Afin d’analyser l’économie circulaire et de faciliter le suivi des performances en matière de recyclage et de valorisation des matériaux pour différents flux de déchets, Eurostat a introduit les comptes des déchets, un cadre méthodologique permettant d’intégrer des données présentant différents niveaux de détail et provenant de plusieurs sources.
5.Conclusions
Les données compilées conformément au règlement constituent une source d’informations complète et fiable sur la production et le traitement des déchets dans l’UE, couvrant la période 2002-2022.
Les données sont généralement transmises dans les délais et sont d’une qualité suffisante pour être considérées comme fiables et exactes. La qualité de l’ensemble de données dépend en grande partie de la méthodologie de chaque pays, qui s’améliore régulièrement à chaque cycle de collecte de données. Plusieurs facteurs ont contribué à cette amélioration: le recours accru aux données administratives, qui réduit la dépendance à l’égard des extrapolations, les progrès constants réalisés en matière de validation des données, ainsi que les échanges avec les États membres au moyen d’orientations, de groupes de travail et de visites dans les pays.

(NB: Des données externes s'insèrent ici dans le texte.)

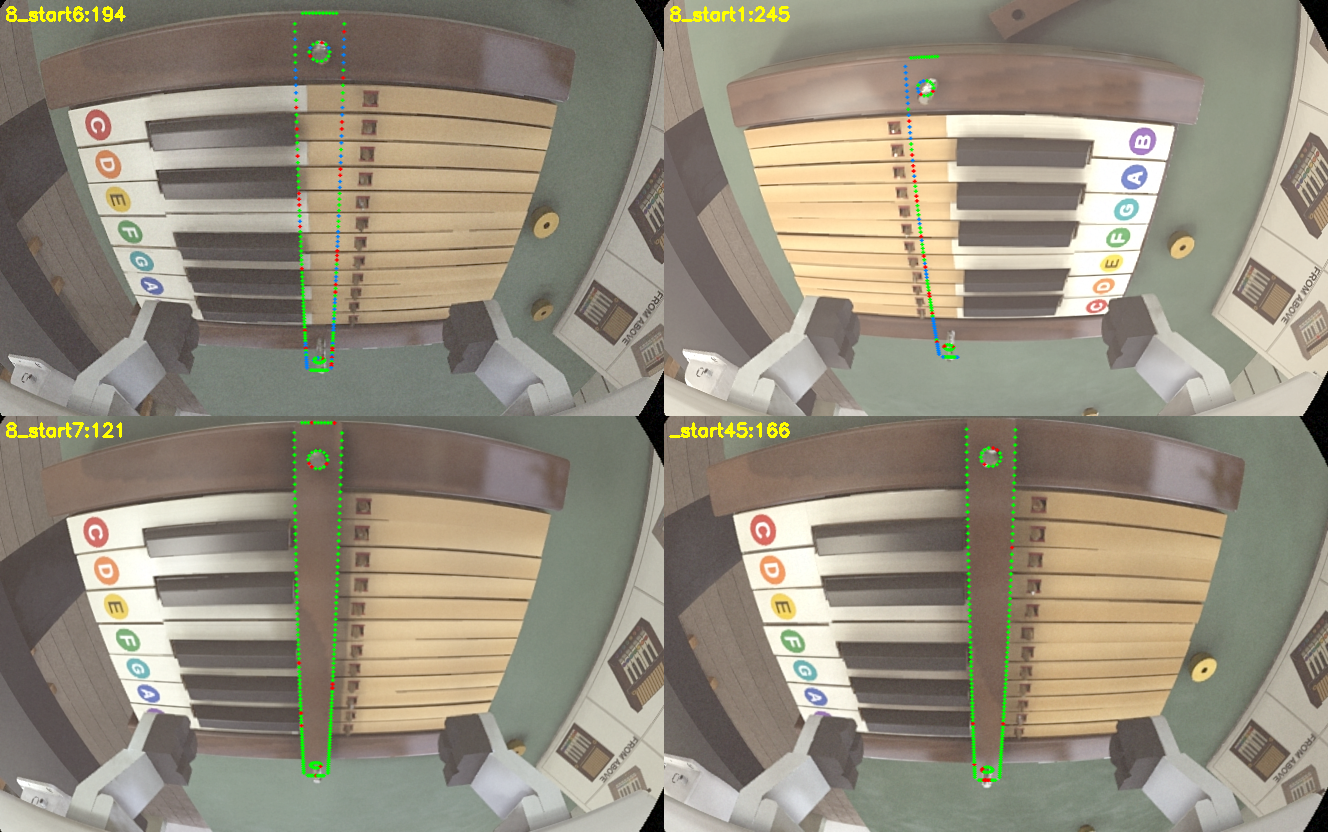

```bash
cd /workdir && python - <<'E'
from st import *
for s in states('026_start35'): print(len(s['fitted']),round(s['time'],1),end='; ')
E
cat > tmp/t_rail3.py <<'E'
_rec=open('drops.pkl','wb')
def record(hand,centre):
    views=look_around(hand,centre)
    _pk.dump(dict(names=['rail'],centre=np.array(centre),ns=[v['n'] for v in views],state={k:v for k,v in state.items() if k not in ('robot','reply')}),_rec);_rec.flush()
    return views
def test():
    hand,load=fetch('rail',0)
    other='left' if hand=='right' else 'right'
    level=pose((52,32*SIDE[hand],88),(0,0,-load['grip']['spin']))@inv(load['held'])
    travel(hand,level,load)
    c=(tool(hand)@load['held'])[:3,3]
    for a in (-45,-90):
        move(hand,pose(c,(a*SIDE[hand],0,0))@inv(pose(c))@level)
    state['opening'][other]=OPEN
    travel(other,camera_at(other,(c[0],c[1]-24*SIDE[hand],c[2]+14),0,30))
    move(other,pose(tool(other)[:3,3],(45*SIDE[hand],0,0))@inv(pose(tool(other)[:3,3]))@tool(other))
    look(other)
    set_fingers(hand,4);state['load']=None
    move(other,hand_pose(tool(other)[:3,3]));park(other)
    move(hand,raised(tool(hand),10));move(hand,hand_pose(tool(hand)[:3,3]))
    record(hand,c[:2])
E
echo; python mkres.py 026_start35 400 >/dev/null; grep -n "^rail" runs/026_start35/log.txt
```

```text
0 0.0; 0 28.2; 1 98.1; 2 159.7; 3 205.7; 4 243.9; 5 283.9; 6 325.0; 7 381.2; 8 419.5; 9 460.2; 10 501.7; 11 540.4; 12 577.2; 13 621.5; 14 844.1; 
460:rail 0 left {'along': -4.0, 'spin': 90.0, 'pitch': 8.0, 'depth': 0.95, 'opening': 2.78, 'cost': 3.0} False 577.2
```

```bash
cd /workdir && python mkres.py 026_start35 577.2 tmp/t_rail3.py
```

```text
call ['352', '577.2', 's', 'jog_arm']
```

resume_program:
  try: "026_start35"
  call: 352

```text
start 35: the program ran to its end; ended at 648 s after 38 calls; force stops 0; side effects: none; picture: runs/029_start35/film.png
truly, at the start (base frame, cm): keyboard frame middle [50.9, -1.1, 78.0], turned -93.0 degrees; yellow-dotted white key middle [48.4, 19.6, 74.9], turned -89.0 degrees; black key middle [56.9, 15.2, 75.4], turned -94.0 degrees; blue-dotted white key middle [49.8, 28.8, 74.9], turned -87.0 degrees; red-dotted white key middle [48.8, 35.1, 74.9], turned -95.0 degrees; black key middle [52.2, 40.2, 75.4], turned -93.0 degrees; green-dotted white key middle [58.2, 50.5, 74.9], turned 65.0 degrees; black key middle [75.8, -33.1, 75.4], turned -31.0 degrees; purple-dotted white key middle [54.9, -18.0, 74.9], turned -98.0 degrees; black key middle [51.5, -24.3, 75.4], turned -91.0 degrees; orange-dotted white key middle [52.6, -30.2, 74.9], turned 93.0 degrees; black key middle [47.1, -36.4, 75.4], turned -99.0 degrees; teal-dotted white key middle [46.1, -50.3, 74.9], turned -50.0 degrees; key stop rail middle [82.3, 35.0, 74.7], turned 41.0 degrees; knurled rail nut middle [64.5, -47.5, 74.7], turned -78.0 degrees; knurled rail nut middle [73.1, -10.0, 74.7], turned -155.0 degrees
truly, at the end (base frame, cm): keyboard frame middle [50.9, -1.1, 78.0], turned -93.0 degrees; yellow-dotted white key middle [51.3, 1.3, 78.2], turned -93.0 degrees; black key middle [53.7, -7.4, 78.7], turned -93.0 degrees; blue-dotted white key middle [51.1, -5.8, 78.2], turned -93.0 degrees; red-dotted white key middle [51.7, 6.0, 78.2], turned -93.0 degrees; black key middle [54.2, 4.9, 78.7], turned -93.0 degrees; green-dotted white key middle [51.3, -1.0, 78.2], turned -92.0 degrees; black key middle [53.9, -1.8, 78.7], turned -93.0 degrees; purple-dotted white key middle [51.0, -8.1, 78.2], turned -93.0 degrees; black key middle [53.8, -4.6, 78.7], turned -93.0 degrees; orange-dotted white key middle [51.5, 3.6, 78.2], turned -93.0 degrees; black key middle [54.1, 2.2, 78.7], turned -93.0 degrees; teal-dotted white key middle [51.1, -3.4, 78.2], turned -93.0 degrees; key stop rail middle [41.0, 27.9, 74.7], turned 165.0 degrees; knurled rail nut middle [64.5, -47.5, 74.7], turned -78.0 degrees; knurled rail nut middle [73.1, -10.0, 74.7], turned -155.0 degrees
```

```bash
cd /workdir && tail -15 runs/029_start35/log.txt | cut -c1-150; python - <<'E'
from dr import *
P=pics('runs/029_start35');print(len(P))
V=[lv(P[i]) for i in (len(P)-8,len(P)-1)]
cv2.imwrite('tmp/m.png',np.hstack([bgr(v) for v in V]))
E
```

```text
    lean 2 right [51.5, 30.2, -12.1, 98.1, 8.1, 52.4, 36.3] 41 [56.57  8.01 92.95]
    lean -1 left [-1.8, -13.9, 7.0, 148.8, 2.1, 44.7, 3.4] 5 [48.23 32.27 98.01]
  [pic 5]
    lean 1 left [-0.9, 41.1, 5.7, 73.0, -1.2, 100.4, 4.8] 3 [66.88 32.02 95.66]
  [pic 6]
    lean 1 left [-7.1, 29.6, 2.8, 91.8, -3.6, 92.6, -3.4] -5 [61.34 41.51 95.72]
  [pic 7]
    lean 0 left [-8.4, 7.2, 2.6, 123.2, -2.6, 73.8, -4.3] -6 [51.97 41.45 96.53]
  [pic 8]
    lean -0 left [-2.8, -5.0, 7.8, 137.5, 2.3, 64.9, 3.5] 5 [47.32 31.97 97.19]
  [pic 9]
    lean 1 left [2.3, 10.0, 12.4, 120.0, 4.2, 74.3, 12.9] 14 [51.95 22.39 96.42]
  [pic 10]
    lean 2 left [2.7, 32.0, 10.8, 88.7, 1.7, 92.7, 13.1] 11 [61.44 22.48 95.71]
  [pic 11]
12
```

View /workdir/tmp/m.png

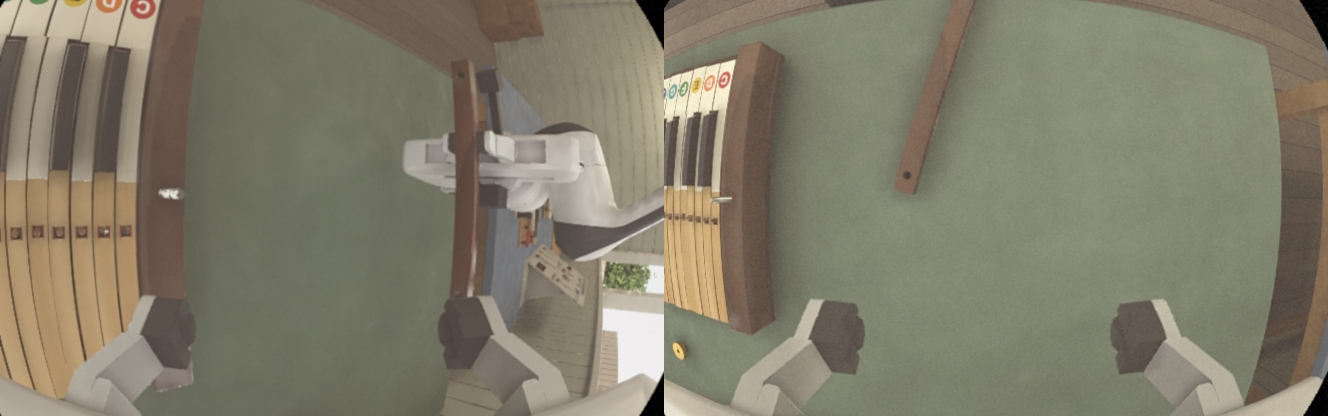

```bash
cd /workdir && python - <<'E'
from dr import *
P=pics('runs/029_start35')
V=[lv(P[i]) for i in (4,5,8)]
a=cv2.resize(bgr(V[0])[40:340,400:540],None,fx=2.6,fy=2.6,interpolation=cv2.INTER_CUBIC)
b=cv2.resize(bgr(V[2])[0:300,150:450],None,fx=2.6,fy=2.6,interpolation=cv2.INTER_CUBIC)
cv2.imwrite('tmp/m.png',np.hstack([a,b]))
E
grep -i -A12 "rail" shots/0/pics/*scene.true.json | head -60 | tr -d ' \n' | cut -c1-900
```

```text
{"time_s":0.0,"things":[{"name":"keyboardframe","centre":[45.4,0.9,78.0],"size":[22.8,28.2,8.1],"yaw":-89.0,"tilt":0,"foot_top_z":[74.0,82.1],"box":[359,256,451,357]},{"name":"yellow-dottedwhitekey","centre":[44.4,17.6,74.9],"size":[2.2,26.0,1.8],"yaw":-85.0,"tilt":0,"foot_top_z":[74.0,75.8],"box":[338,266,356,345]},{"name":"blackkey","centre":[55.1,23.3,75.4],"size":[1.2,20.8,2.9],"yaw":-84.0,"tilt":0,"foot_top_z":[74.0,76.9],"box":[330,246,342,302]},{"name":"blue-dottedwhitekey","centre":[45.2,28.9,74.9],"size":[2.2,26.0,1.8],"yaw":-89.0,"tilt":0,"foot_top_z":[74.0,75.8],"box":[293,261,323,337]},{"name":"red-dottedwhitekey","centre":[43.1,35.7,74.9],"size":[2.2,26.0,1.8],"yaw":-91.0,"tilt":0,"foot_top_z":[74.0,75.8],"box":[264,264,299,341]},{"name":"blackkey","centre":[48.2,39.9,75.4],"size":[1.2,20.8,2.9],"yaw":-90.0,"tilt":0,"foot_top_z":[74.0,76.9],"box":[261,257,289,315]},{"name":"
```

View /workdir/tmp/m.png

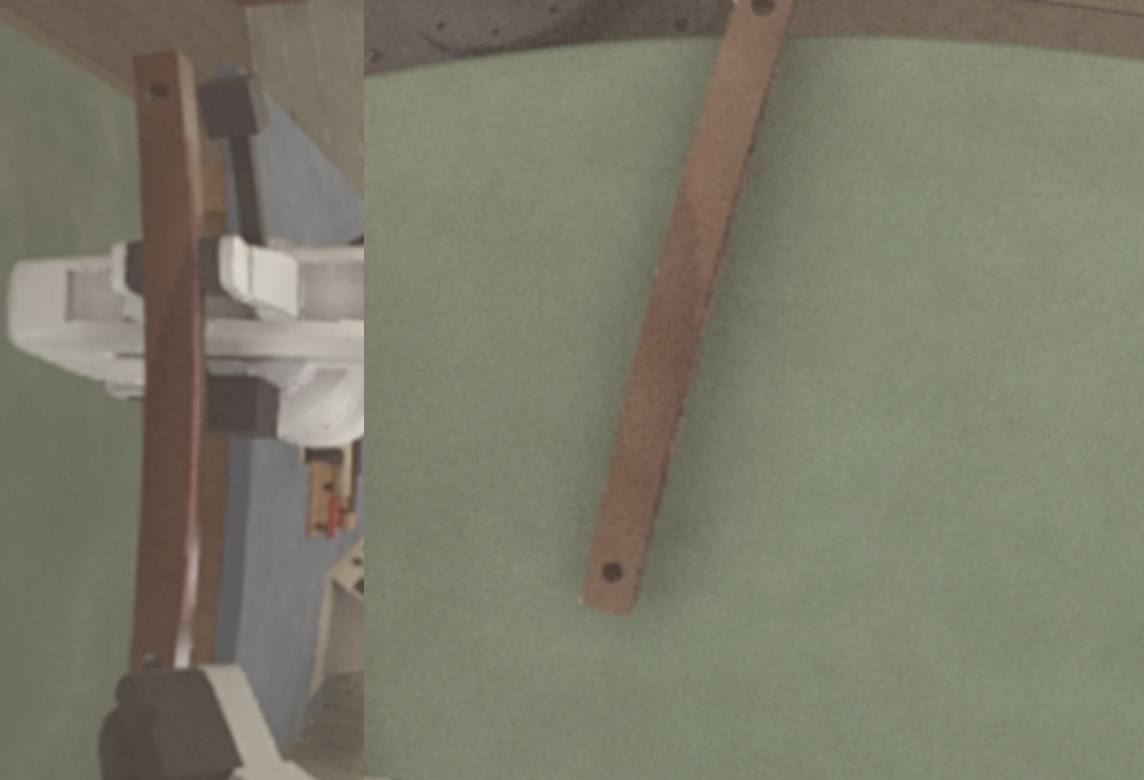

Toutefois, ces données présentent des limites en ce qui concerne les informations relatives à l’économie circulaire et l’utilisation des déchets en tant que ressource, en raison de lacunes dans les données sur le prétraitement, la reclassification des déchets et le commerce international des déchets, ce qui restreint la possibilité de disposer d’informations complètes au-delà du traitement et de l’élimination finaux. Eurostat a pris des mesures avec le groupe de travail pour mettre en œuvre le module supplémentaire, collecté sur une base volontaire étant donné qu’il ne fait pas partie du règlement. Toutefois, le taux de réponse a été très faible en raison de contraintes de ressources au niveau des États membres, de sorte que ces données ne peuvent pas encore être utilisées.
À mesure que l’UE introduit des obligations de déclaration pour des flux de déchets spécifiques (tels que les piles, les déchets électroniques, les déchets alimentaires et les déchets d’emballages) dans le cadre de diverses directives et réglementations sectorielles, davantage d’informations deviennent disponibles pour ces types de déchets. Toutefois, le règlement reste le seul dispositif officiel de déclaration des États membres à la Commission couvrant l’ensemble des types de déchets. Il s’agit d’un outil essentiel pour mesurer les flux de matières dans l’économie circulaire. Le règlement ne mesure pas suffisamment les flux allant de la collecte des déchets au traitement des déchets, en particulier, mais pas seulement, pour les flux transfrontières de déchets. Des améliorations des données dans ce domaine sont indispensables pour maintenir l’exhaustivité des informations relatives à l’économie circulaire et la pertinence des ensembles de données issus du règlement pour l’analyse des données.
En outre, la possibilité d’améliorer la cohérence des statistiques sur les déchets pourrait être explorée par recoupement avec les statistiques du commerce extérieur et de la balance des paiements. Une telle démarche ne devrait pas imposer de charge de déclaration supplémentaire aux États membres et permettrait d’identifier des domaines dans lesquels des améliorations méthodologiques pourraient être apportées concernant les flux internationaux de déchets, renforçant ainsi la qualité et la fiabilité globales des statistiques sur les déchets.
Malgré les limites du règlement, les données transmises au titre du règlement restent la seule source d’une vue d’ensemble complète et globale de la gestion des déchets dans tous les secteurs économiques et ménages de l’UE. Elles fournissent une représentation unique et précise de l’évolution économique, y compris des tendances en matière de production et de traitement des déchets.